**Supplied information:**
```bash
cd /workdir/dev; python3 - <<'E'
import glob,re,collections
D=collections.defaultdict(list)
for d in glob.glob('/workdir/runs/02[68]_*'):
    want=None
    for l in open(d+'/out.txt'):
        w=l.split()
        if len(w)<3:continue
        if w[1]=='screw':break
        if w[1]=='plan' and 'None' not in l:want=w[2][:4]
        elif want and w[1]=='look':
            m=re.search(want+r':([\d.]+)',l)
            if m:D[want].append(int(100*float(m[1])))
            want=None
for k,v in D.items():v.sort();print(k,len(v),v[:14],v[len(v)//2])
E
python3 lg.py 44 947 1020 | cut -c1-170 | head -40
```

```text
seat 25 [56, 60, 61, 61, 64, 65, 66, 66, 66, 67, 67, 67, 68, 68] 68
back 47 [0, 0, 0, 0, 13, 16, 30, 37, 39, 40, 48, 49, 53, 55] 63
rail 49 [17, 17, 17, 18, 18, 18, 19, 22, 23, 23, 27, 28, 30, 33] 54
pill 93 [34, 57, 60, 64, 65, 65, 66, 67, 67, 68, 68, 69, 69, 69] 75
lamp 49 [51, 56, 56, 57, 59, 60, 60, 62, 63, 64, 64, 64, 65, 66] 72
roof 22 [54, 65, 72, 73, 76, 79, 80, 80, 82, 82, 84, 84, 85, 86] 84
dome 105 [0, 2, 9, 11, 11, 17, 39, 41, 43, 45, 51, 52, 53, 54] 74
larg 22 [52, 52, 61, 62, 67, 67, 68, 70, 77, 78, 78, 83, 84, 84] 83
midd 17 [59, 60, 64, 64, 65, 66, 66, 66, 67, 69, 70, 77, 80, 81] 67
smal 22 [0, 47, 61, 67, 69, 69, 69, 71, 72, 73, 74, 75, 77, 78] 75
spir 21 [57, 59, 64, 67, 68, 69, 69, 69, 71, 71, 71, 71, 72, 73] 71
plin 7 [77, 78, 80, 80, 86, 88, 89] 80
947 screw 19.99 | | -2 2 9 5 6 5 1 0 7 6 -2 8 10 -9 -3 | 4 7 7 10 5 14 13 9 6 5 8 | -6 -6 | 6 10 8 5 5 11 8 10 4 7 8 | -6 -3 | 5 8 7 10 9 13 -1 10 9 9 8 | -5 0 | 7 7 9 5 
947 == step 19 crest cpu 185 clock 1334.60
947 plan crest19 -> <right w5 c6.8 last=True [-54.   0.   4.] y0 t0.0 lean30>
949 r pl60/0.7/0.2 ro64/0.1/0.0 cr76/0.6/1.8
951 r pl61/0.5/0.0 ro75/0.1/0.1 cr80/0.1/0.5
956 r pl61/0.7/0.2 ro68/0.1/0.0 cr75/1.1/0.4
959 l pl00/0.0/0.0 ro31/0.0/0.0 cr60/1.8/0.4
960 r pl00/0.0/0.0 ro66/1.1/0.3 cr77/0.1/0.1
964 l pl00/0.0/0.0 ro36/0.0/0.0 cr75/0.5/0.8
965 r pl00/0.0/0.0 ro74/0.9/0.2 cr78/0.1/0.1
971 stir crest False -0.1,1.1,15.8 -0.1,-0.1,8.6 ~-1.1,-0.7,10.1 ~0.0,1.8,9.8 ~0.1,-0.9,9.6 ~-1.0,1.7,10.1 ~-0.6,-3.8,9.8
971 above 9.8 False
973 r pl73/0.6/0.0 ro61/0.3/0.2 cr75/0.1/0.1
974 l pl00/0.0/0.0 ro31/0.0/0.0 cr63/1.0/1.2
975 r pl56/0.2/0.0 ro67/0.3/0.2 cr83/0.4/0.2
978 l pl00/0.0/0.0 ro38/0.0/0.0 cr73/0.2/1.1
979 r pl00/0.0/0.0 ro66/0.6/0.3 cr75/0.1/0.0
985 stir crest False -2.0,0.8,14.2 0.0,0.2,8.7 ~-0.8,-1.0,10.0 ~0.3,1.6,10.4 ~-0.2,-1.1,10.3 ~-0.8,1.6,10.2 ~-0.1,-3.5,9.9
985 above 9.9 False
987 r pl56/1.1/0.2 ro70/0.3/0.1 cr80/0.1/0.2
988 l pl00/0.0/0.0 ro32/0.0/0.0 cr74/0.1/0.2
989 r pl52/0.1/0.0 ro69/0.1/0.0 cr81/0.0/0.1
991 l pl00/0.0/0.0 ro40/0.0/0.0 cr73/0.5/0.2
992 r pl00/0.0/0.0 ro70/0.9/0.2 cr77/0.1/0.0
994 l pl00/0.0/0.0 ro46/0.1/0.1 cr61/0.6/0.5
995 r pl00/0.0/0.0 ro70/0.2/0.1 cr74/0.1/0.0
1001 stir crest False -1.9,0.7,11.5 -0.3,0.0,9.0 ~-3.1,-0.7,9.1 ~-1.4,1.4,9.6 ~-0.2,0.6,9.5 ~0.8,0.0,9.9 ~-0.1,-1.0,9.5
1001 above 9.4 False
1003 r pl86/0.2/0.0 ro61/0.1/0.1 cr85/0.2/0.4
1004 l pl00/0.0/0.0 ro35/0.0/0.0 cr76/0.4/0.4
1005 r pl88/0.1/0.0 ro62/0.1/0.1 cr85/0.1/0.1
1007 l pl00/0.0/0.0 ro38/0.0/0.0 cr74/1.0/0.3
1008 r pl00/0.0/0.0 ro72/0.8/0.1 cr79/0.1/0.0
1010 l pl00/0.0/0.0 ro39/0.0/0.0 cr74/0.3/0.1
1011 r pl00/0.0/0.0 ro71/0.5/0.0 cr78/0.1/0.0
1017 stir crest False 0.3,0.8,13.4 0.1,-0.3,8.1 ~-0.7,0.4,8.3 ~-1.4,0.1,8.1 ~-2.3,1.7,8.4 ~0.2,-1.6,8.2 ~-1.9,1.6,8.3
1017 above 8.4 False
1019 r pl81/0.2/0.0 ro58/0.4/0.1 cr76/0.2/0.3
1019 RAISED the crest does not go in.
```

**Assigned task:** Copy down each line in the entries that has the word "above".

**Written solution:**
971 above 9.8 False
985 above 9.9 False
1001 above 9.4 False
1017 above 8.4 False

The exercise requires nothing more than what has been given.